Several stories broke this week about medical research into the human brain and the origin of neurons. I share with you three.
Humans Make Brain-to-Brain Connection – No Hands, No Talking
If you didn’t read my blog post about rat-to-rat brain communication then you don’t need to bother because you can jump right away to the first human-to-human brain interface, its successor. The difference in the two experiments is the first involved implanting a circuit in the brains of both rats to act as a transmitter and receiver. In the human experiment the brain signals were transmitted from one to another with the two subjects wearing specially outfitted caps containing a magnetic stimulation coil positioned over the brain’s left motor cortex. No plug ins. No implants.

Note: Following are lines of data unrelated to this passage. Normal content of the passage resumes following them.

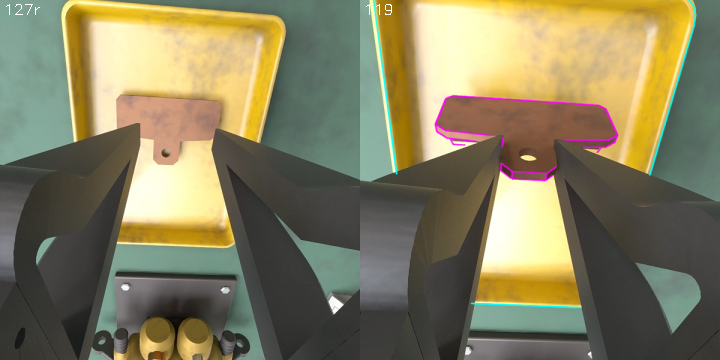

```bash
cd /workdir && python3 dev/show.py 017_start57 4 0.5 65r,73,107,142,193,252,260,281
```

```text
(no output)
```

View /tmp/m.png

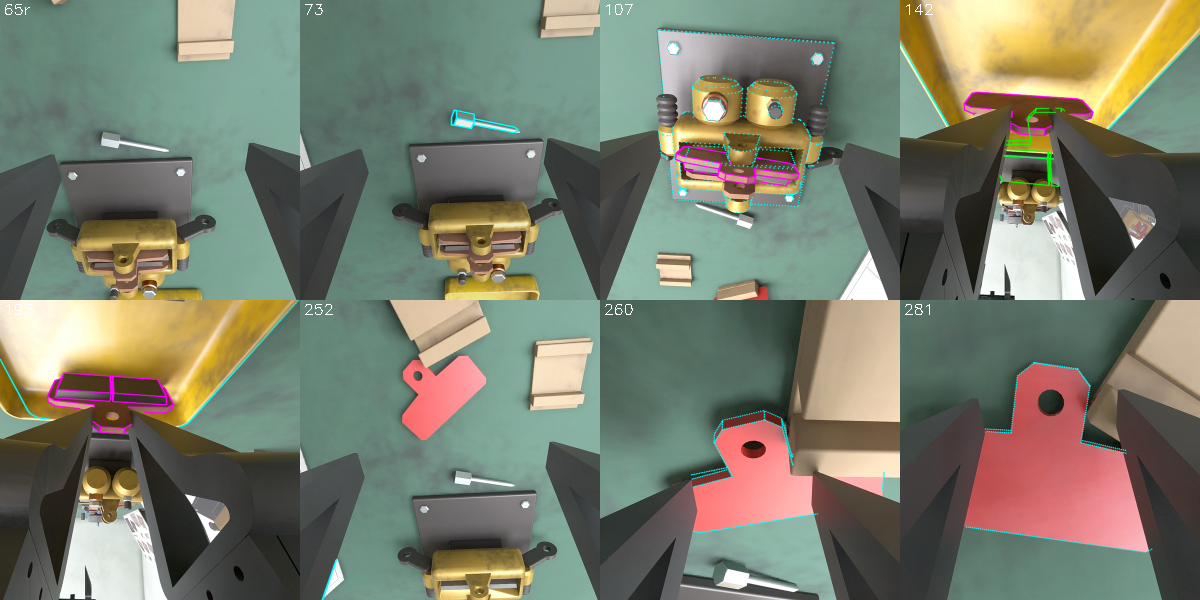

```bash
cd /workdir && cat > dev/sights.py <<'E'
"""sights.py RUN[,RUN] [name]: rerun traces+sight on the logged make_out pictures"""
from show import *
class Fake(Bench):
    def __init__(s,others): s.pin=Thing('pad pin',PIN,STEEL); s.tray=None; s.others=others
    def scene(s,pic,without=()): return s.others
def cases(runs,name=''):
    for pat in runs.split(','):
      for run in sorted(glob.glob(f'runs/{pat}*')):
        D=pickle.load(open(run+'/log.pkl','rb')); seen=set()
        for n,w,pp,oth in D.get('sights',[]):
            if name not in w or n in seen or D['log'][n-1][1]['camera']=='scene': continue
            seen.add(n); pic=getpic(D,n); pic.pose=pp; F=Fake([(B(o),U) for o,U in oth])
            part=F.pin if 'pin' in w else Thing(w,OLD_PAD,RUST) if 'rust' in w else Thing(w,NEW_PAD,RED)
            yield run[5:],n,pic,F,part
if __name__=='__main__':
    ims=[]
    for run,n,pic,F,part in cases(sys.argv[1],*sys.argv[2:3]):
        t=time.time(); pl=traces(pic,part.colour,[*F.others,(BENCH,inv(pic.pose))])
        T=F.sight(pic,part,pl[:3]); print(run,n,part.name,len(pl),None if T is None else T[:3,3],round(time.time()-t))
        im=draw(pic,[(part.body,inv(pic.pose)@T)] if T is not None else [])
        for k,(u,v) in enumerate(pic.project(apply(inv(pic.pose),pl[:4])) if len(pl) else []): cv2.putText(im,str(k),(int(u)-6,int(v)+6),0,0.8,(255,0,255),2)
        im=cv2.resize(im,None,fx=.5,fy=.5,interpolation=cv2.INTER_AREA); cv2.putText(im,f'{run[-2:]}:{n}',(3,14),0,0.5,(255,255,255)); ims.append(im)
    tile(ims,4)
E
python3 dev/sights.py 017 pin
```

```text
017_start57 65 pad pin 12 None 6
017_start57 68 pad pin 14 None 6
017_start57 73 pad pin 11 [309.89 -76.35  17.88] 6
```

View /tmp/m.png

Both subjects were located at the University of Washington but at opposite sides of the campus. Using electrical stimuli the sender instructed the receiver to type on a computer keyboard. The receiver was instructed not to look at the keyboard or computer screen. He wore noise cancelling earphones. When stimulated by the sender’s message he involuntarily used his right index finger to strike the space bar. He said it felt like a nervous tic.
Technology used included an EEG (electroencephalograph) and transcranial magnetic stimulation. The coil in being placed over the left motor cortex would impact right-hand motor control.
Is there a practical application for this type of research. Possibly for those sufering from locked-in syndrome or other disabilities. It could also be used in remote emergencies where a skilled operator could interface with a person at the site of disaster to effect a rescue.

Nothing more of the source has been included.